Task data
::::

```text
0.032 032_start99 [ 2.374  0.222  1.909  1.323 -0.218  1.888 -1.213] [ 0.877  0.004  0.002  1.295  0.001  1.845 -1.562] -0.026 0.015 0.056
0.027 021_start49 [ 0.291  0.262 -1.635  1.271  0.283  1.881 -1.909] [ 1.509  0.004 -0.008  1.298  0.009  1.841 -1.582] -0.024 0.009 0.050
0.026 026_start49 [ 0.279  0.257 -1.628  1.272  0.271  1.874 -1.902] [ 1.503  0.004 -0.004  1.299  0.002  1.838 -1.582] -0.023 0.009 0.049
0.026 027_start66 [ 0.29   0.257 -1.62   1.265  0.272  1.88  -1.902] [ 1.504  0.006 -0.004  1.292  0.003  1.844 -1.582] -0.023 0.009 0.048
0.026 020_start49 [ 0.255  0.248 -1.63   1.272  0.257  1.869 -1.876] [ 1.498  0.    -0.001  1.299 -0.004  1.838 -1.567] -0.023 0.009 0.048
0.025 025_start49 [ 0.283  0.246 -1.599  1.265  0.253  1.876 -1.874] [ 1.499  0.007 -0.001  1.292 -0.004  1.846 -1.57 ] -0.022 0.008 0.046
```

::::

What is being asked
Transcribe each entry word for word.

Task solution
```text
0.032 032_start99 [ 2.374  0.222  1.909  1.323 -0.218  1.888 -1.213] [ 0.877  0.004  0.002  1.295  0.001  1.845 -1.562] -0.026 0.015 0.056
0.027 021_start49 [ 0.291  0.262 -1.635  1.271  0.283  1.881 -1.909] [ 1.509  0.004 -0.008  1.298  0.009  1.841 -1.582] -0.024 0.009 0.050
0.026 026_start49 [ 0.279  0.257 -1.628  1.272  0.271  1.874 -1.902] [ 1.503  0.004 -0.004  1.299  0.002  1.838 -1.582] -0.023 0.009 0.049
0.026 027_start66 [ 0.29   0.257 -1.62   1.265  0.272  1.88  -1.902] [ 1.504  0.006 -0.004  1.292  0.003  1.844 -1.582] -0.023 0.009 0.048
0.026 020_start49 [ 0.255  0.248 -1.63   1.272  0.257  1.869 -1.876] [ 1.498  0.    -0.001  1.299 -0.004  1.838 -1.567] -0.023 0.009 0.048
0.025 025_start49 [ 0.283  0.246 -1.599  1.265  0.253  1.876 -1.874] [ 1.499  0.007 -0.001  1.292 -0.004  1.846 -1.57 ] -0.022 0.008 0.046
```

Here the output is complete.